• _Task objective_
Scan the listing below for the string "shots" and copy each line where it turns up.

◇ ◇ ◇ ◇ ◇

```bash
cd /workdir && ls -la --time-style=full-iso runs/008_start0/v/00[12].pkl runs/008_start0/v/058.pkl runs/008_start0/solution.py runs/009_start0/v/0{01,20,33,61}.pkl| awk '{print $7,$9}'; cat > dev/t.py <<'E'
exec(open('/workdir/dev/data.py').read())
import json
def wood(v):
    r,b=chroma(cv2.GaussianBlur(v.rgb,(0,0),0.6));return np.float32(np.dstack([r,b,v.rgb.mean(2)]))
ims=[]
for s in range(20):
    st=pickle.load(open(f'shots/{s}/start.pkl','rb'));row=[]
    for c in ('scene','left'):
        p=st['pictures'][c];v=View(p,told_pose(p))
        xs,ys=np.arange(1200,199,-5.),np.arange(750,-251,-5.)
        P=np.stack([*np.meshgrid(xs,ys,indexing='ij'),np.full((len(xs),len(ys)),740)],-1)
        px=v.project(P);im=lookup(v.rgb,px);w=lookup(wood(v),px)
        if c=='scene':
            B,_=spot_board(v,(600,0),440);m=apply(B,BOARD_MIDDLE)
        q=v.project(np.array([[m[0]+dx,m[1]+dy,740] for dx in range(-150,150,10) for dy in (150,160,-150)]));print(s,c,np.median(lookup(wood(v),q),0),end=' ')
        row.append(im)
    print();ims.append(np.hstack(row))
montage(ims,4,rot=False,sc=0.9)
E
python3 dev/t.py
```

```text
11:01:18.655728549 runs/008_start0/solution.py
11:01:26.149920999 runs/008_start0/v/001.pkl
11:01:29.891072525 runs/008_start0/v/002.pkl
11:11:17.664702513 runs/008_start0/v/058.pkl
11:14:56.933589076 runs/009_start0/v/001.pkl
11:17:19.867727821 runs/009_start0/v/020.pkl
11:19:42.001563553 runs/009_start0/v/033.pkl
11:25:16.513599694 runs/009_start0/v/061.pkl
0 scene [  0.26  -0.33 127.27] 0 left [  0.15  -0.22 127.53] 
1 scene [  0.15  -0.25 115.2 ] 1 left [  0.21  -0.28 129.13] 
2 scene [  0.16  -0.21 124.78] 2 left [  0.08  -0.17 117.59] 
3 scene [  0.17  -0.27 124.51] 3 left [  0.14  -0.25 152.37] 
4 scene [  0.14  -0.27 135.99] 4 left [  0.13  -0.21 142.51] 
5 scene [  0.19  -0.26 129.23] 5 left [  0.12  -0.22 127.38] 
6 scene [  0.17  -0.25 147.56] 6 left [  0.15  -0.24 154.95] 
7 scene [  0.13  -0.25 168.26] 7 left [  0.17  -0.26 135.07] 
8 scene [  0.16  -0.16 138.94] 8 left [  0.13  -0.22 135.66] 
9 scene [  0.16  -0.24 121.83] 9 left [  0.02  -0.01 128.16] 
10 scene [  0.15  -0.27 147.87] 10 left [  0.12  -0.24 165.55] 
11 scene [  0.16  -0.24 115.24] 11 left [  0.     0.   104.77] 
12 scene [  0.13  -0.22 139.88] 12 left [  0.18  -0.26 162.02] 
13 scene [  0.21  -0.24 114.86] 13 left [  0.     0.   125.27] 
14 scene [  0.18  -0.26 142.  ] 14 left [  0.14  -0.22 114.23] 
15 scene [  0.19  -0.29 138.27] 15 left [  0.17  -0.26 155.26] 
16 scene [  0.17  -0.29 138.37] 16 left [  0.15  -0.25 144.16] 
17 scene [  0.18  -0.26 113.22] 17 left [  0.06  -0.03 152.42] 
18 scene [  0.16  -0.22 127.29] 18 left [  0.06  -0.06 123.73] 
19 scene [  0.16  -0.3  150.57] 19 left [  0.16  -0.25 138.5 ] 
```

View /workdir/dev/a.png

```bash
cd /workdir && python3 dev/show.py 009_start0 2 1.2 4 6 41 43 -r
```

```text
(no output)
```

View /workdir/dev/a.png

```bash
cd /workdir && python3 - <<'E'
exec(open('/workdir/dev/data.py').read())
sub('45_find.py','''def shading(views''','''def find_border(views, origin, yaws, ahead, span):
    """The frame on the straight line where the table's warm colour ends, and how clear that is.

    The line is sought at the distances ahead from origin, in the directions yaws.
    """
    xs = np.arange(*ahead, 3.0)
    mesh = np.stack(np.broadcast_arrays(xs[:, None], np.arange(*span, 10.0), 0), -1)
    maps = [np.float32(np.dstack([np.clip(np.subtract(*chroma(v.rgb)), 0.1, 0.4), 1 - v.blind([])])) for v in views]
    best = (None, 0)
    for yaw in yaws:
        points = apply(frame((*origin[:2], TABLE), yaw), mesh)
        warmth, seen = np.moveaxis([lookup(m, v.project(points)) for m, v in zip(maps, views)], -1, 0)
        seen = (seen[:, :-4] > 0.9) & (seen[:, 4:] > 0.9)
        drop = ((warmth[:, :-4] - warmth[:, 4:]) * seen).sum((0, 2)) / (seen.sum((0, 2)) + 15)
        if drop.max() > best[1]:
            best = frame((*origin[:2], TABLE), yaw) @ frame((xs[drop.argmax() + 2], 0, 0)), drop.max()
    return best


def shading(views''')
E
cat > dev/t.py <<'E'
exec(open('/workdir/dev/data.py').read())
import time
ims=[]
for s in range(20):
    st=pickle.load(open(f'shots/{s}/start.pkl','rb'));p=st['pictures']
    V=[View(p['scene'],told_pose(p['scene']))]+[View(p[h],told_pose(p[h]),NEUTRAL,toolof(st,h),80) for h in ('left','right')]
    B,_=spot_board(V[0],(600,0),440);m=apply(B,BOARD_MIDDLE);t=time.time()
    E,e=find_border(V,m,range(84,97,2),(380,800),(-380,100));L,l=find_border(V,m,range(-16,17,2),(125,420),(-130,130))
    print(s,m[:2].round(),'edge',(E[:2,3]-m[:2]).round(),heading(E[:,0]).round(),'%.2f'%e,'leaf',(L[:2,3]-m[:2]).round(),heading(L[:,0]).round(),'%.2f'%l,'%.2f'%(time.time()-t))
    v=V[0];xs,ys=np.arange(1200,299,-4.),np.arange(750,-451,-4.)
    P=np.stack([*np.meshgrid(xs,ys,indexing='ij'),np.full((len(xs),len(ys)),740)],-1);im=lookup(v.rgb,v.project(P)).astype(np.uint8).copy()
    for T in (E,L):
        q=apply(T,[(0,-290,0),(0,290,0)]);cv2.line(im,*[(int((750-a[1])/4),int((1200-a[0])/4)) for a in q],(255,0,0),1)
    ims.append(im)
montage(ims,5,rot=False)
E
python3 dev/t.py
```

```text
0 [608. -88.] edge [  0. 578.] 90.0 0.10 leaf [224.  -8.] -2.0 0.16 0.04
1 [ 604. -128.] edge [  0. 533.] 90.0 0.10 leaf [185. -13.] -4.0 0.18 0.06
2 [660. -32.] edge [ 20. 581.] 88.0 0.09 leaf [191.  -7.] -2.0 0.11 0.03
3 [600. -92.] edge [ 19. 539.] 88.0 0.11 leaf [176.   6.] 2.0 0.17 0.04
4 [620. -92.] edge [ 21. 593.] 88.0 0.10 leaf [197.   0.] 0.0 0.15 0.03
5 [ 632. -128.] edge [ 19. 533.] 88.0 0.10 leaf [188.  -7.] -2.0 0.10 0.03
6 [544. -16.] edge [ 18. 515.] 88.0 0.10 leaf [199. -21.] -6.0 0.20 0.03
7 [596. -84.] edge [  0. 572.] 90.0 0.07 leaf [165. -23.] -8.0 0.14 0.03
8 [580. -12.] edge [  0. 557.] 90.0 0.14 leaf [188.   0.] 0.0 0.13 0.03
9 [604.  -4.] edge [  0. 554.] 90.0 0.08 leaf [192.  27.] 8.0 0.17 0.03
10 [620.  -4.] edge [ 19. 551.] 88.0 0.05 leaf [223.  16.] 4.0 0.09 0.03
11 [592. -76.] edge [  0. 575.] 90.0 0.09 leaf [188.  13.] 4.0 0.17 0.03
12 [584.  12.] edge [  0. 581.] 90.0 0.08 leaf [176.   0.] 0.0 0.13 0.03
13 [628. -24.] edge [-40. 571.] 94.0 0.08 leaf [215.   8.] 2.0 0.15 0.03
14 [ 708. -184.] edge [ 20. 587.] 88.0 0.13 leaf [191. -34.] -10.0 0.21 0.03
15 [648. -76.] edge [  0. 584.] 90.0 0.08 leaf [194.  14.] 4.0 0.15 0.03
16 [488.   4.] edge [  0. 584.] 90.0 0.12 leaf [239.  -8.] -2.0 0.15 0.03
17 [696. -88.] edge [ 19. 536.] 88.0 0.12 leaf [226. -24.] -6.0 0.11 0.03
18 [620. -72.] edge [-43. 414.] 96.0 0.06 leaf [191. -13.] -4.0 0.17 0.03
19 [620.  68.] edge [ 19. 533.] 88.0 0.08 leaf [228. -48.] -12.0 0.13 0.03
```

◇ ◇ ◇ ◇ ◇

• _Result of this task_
    st=pickle.load(open(f'shots/{s}/start.pkl','rb'));row=[]
    st=pickle.load(open(f'shots/{s}/start.pkl','rb'));p=st['pictures']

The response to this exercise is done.